Tehlikeli sporlara yönelebilmekte, alkol ya da esrar tüketebilmkete, pornografi ve sapkın münasebetler içinde olabilmektedir. Bunlar kişinin savunma sistemini oluşturmakta ve narsistik duygusal, kırılmalar arttıkça bu tıp uğraşlar artış göstermektedir. Bu usul kırılmalar, örneğin başarısız olma, hoşlandığı bayanı elde edememe, eleştirilme, terk edilme üzere durumlarda, bedende somatik hastalıklar belirebilmektedir. Örneğin kişinin beli, başı, sırtı ağrımakta, nefes almada zahmet çekmekte, çok yeme ya da tam aykırısı, iştahta azalma olmaktadır. Kişi boşalma, sertleşme, öbür bayanlara çok ilgili, sık mastürbasyon, eşcinsel olabileceğine dair kaygılar yaşayabilmektedir.
NARSİST KİŞİLİK BOZUKLUĞU TEDAVİSİ VAR MI?

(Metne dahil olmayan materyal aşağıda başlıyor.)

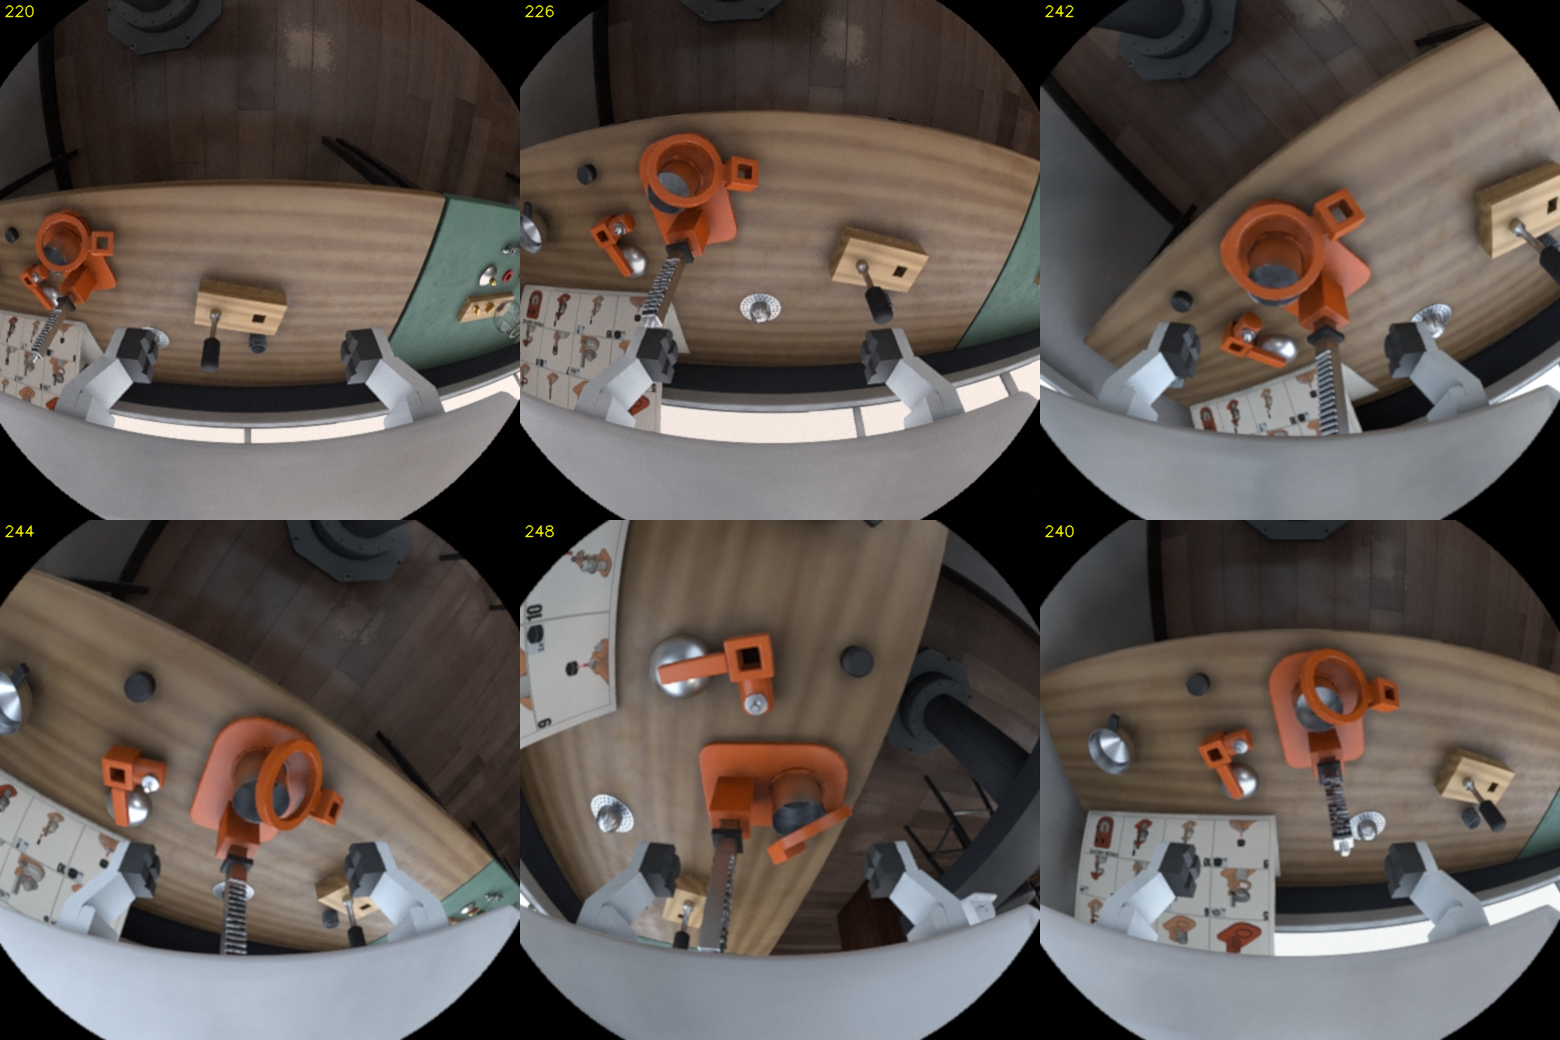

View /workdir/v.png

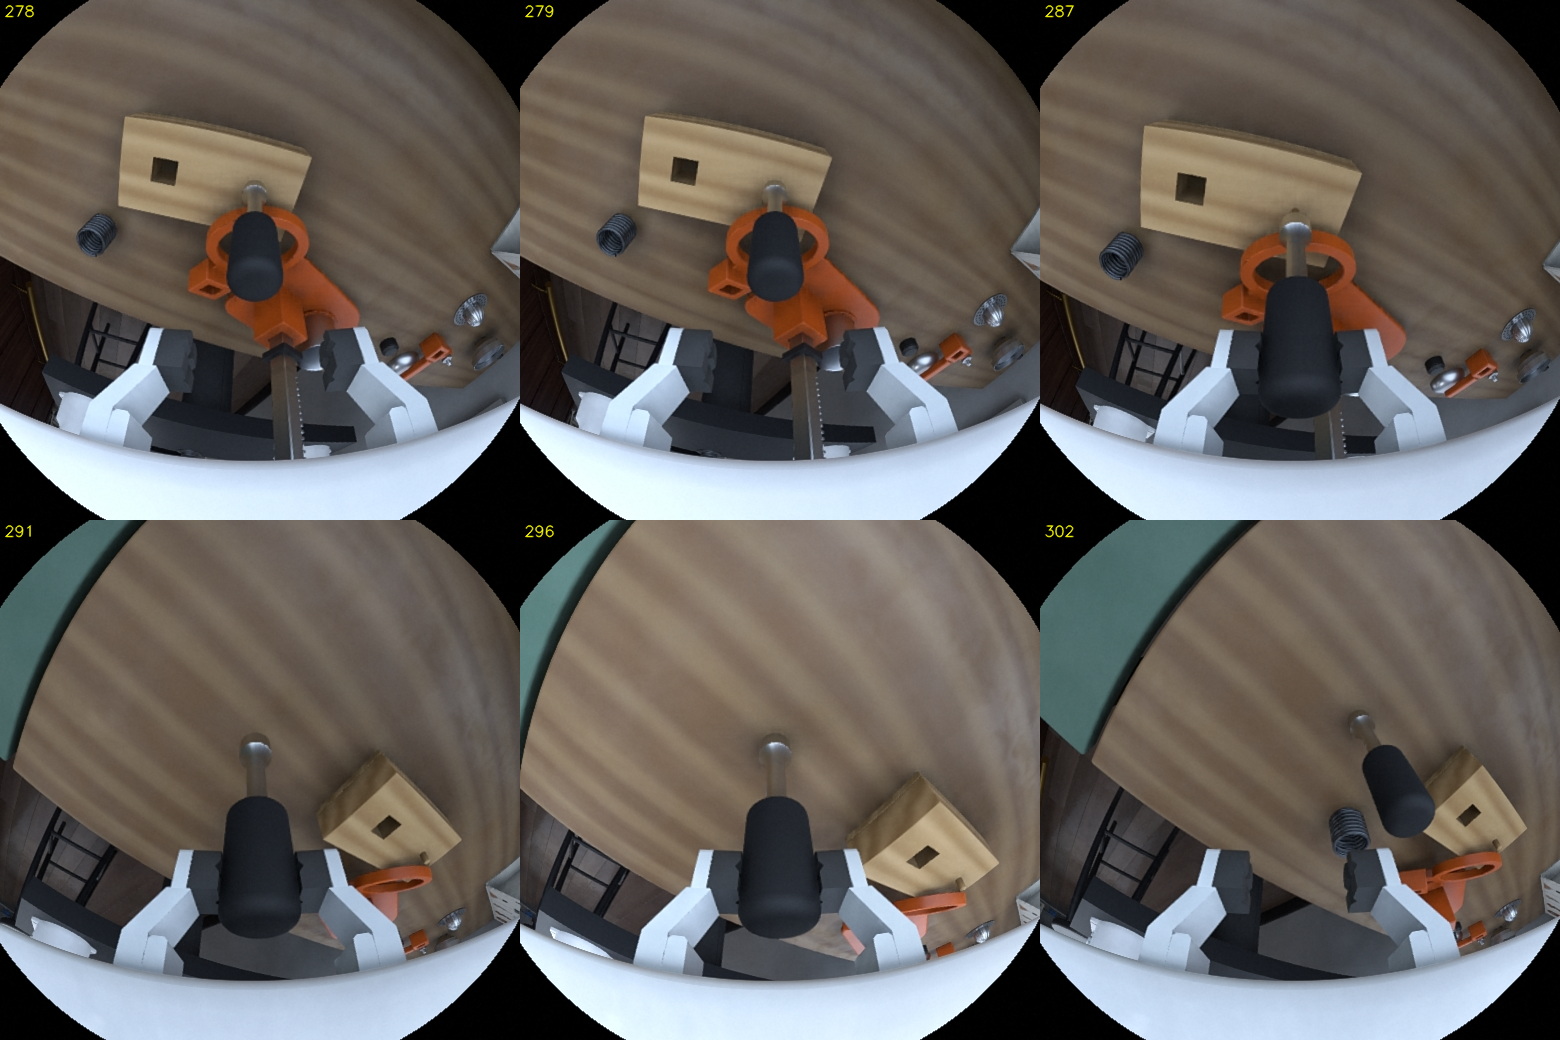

Narsistik bireylere nazaran, terapiye gelmek zayıflık göstergesidir. Bu nedenle, temel sebebin ruhsal problemler olduğunu düşünmeyip terapiye gitmeyi tercih etmemektedir.
Narsistik kişilik bozukluğuna sahip olan şahısların içinde çok fazla geçersiz kişilikler bulunmaktadır. Bulunduğu ortama ve etrafa nazaran insanlara davranışları ve konuşmaları değişmektedir.
Narsistik kişilik bozukluğu, dinamik psikoterapi ile tedavi edilebilmektedir. Tedavi, ortalama iki yıl ile dört yıl süren uzun vadeli bir tedavidir. Yani tedavi müddeti, bireyden şahsa değişkenlik göstermektedir.
Kişi tedavide değersizlik hissiyle tanıştıkça, diğerlerinin takdirine ve onayına ne kadar gereksinim duyduğunu farkettikçe kendi benliğini bulmaktadır. Kendisiyle tanıştıkça oburlarının onu övmesine olan gereksinimi giderek azalmaktadır.